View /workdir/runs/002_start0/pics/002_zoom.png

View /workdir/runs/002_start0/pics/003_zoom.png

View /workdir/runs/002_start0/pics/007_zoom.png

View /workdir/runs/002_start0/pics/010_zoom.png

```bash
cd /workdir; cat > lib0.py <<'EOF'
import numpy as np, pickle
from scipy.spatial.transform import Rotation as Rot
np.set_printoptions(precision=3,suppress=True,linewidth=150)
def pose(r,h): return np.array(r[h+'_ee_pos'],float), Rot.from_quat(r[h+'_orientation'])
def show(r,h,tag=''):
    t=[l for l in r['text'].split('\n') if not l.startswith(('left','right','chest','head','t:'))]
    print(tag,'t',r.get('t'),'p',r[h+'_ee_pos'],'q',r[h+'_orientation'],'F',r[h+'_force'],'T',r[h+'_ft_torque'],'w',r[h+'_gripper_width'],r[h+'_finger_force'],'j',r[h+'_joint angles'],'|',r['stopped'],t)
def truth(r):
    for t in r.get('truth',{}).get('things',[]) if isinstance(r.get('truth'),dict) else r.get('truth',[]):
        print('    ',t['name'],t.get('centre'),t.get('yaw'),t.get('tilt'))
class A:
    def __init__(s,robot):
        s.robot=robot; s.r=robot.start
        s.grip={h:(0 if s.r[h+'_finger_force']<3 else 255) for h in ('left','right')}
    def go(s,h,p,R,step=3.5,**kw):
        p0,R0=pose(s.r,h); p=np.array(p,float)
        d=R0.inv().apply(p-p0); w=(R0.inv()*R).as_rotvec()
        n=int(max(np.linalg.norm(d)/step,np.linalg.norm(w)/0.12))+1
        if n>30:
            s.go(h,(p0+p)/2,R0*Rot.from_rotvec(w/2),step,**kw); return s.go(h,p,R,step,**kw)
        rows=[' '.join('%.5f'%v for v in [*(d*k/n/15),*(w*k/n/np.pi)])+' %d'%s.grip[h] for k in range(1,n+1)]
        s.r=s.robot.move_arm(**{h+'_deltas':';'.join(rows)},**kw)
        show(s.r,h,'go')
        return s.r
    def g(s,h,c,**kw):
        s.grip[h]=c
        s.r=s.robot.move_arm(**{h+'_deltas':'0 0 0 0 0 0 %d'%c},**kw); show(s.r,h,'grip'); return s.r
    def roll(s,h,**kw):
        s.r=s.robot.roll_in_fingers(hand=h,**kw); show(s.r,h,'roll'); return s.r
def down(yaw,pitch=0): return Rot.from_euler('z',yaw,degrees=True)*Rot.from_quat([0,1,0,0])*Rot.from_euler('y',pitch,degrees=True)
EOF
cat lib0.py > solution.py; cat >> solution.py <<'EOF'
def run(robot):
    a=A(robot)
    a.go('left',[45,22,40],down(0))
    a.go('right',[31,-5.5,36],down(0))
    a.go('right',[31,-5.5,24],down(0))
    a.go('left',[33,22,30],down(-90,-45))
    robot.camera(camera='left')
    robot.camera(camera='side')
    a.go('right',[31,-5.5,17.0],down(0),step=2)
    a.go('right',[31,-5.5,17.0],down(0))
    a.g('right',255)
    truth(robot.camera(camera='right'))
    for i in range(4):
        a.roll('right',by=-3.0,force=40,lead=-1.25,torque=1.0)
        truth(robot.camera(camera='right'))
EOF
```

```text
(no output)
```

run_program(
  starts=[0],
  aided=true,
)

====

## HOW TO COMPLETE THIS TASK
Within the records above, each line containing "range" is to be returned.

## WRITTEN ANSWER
        rows=[' '.join('%.5f'%v for v in [*(d*k/n/15),*(w*k/n/np.pi)])+' %d'%s.grip[h] for k in range(1,n+1)]
    for i in range(4):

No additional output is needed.